Теперь Хадоська уже не сожалела о черной прорве Глинищанского озера, не строила планов, как убежать, погубить себя. Ей теперь и вспоминать о том, как она чуть не замерзла, было страшно, неизвестно куда исчезла недавняя решительность. Хадоська чувствовала в себе странную слабость, робость. От беспомощности своей перед бедою, которая не проходила, и день и ночь сторожила ее, Хадоськой часто овладевало отчаяние: накрывшись с головой одеялом, уткнув лицо в подушку, она давилась неслышным, горьким плачем.
Горючими слезами оплакивала Хадоська беззаботную радость свою и доверчивость, свою незадачливую юность, с которой она будто расставалась навсегда. В первые дни, заметив, что она плачет, женщины окликали ее, успокаивали, но она не отвечала; тогда ее перестали трогать, не говорили пустых слов, не надоедали, деликатно, разумно молчали. Выплакавшись вволю, она обычно успокаивалась и засыпала, с головой укрывшись одеялом.
3
Отцу и матери не всегда удавалось навестить дочь: и дорога неблизкая, и дома хлопот - не передохнуть; часто просили наведаться в больницу, передать гостинец соседей, которые ехали в Юровичи. Хадоська редко вставала с койки к родительским посланцам, из-за занавески видела, как они уезжали домой. Так видела хромого Грибка, старую Даметиху с Миканором, лесника Митю; вышла в коридор, только когда приехала Прокопова Маня, подружка. Маня как бы очень обрадовалась Хадоське, но Хадоська стояла отчужденная, настороженная, сразу заметила, что смотрит Маня на нее не обычно, не так, как когда-то. Будто издалека слышала Хадоська, что Маня говорила о вечерках, о том, кто за кем ухаживает, кто с кем спьяну подрался. Говорила и все рассматривала Хадоську круглыми, блеклыми, словно телячьими, глазами, чтоб потом, видно, рассказать на вечерках как следует; Хадоська ж только и ждала, когда она замолчит, когда догадается уйти: ни сама она, ни ее новости Хадоську не интересовали. Однако Маня и потом, когда говорить уже было не о чем, стояла, молчала, моргала телячьими глазами, пока Хадоська первая не ушла в свою палату.
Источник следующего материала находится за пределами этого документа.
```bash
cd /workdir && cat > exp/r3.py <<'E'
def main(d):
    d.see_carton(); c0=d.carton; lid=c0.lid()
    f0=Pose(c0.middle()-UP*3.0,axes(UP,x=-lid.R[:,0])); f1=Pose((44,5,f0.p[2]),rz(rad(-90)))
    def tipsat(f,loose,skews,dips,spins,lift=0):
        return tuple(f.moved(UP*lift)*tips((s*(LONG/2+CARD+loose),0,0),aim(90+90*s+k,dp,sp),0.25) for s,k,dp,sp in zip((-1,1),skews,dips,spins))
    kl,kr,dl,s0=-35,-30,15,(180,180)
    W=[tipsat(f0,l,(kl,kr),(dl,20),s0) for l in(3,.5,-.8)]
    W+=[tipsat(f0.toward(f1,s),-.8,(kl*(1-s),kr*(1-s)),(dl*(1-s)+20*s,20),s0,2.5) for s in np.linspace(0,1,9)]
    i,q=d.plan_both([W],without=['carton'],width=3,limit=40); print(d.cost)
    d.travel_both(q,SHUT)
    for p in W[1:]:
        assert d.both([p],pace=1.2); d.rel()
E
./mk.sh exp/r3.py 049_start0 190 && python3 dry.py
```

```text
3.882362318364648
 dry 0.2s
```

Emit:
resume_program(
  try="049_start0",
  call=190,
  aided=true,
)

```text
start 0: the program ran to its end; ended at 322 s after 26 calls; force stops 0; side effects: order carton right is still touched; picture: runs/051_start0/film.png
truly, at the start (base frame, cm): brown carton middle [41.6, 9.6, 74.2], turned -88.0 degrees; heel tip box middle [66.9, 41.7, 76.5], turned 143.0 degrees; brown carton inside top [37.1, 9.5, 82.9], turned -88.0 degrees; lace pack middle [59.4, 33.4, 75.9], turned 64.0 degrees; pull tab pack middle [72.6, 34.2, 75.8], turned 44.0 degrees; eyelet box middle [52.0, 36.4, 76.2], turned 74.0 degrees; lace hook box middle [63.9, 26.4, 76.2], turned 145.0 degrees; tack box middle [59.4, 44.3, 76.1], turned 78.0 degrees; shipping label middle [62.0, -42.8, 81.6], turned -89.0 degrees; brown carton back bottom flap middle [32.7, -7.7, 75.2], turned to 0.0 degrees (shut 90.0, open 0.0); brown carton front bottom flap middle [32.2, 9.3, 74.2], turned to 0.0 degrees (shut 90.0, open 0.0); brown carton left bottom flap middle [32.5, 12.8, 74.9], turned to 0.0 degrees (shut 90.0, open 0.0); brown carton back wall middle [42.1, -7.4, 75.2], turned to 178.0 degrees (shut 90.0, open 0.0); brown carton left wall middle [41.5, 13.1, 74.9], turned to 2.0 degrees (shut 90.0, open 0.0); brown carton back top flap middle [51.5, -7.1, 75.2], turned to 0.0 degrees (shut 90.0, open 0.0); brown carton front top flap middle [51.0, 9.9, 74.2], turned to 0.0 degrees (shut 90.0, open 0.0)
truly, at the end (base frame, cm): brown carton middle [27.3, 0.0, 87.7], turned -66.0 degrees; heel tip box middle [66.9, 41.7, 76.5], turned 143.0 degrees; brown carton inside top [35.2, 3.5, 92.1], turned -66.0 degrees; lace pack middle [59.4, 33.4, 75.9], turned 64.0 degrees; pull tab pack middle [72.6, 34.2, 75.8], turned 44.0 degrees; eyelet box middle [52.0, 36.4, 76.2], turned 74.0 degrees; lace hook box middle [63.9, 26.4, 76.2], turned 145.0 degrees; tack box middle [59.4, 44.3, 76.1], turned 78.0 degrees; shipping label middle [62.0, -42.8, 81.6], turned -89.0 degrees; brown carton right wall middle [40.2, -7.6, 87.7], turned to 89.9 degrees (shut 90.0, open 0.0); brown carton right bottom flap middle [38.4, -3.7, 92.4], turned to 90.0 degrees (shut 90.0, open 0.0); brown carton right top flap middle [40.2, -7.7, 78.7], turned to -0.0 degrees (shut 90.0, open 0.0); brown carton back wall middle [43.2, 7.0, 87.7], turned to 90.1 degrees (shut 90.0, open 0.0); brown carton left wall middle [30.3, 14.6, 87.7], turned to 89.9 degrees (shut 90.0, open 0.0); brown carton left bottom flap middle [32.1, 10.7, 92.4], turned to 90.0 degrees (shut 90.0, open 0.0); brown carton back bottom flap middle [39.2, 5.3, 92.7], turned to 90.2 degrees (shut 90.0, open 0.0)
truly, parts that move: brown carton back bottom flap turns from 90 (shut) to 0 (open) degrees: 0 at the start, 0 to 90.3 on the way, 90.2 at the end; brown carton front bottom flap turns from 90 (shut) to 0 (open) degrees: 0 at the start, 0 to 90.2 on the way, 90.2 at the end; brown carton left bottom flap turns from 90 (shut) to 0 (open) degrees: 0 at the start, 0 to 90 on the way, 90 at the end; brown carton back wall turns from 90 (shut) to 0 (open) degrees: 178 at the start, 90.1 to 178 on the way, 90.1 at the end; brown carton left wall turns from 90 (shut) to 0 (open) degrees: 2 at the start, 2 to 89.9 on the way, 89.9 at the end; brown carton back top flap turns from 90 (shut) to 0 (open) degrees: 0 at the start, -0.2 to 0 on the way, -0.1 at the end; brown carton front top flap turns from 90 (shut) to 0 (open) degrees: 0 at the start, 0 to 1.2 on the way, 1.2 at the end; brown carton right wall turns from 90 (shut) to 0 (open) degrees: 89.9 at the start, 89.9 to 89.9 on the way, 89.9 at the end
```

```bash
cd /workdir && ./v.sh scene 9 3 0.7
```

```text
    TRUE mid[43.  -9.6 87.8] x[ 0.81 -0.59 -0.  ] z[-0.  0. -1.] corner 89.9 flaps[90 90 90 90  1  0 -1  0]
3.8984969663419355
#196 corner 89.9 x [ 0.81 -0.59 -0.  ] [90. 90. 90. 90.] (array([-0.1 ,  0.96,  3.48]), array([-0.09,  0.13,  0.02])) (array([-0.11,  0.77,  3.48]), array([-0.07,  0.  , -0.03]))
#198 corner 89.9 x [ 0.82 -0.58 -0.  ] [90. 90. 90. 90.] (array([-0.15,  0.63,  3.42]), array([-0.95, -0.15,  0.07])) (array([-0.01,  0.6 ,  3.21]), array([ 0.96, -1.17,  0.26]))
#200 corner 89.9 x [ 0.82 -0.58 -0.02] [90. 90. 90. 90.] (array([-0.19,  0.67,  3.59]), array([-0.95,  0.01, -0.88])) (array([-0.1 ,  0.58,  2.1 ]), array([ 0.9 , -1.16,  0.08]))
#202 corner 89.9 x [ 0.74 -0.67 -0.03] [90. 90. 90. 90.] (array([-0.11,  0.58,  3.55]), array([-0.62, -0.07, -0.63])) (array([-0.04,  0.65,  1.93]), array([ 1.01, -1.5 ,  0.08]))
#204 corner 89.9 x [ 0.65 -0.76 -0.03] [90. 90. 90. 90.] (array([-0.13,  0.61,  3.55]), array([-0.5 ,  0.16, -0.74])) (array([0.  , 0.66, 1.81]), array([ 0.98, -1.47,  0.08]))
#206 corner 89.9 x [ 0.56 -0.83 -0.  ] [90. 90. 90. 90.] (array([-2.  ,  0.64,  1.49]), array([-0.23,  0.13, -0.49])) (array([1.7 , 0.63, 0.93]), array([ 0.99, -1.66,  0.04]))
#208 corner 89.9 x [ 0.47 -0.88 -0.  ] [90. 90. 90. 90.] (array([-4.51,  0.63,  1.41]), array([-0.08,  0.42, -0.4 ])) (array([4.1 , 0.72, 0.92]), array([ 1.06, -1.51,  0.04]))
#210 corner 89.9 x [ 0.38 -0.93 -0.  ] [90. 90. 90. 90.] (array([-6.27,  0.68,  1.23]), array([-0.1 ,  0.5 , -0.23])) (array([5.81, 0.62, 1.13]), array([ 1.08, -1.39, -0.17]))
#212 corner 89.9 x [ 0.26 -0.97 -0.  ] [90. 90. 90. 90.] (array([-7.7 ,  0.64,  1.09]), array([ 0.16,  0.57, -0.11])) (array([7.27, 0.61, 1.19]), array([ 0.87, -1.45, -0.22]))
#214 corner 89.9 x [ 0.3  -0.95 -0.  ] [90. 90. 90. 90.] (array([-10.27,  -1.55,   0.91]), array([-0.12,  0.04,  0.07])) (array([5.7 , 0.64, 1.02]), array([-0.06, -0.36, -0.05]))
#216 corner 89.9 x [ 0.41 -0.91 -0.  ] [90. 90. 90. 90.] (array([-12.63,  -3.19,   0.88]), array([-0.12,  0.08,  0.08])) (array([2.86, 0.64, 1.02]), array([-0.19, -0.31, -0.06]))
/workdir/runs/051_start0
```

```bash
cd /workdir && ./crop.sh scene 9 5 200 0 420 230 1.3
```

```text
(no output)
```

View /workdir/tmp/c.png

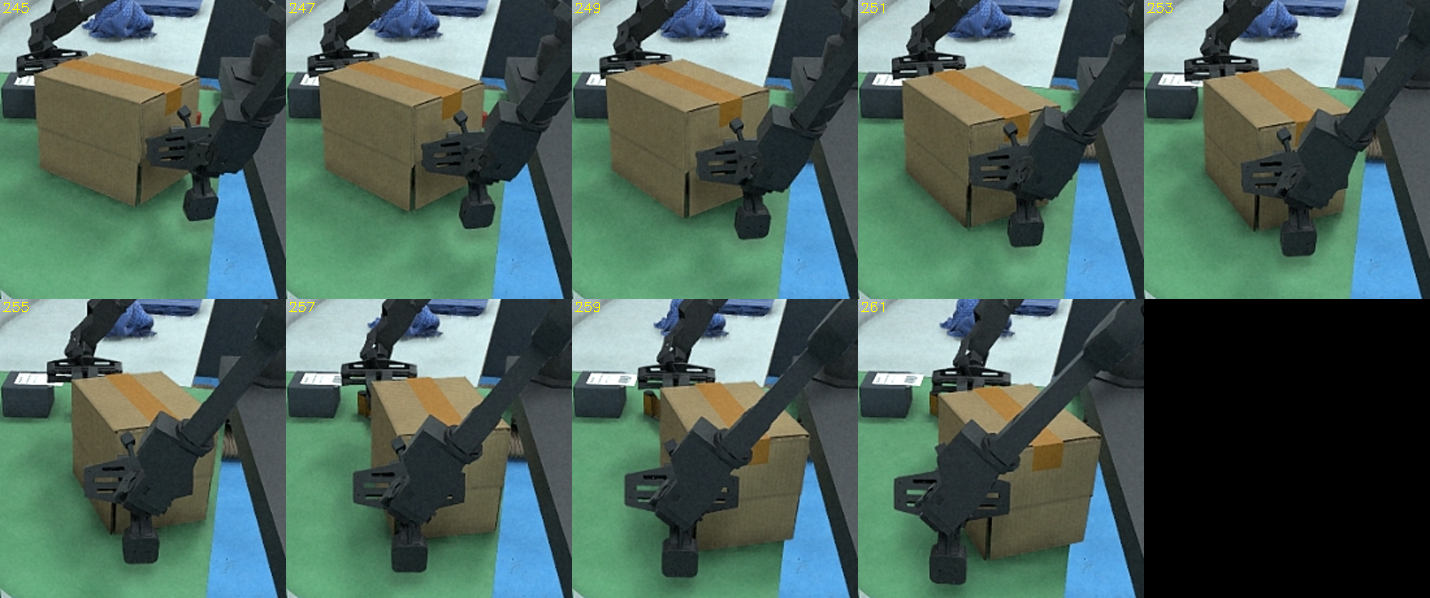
После этой встречи Хадоська еще решительнее думала не возвращаться в Курени; поехать куда угодно, только бы не встречаться с бедой своей, с Евхимом, со страхом.
Не первый раз жалела, что родственники все живут или в Куренях, или в селах поблизости. Как ни рассуждала, все выходило: самое лучшее, видно, остаться здесь, в Юровичах:
местечко большое, и угол под крышей, и работы - лишь бы охота была: еще раньше узнала. В этот вечер снова говорила с местечковыми: лежала Хадоська теперь в большой палате, рядом было много юровичских - и квартиру и работу, можно сказать, нашла...
С нетерпением, с деловитой озабоченностью выглядывала в окно - не покажутся ли отцовы сани, обрадовалась, засуетилась, когда увидела знакомого рыжего конягу. Но когда отец и мать вошли в коридор, высказать желание свое не сразу осмелилась.
- Ой, мамо, что я вам скажу! - нарочито весело, словно ласкаясь, прижалась Хадоська к матери, когда родители собрались ехать домой.
- Что ж ты скажешь? - Мать гладила ее голову, ждала:
скажет какой-нибудь пустяк.
- Только вы не обижайтесь, - уже без улыбки, предупреждая, попросила Хадоська. - Хорошо?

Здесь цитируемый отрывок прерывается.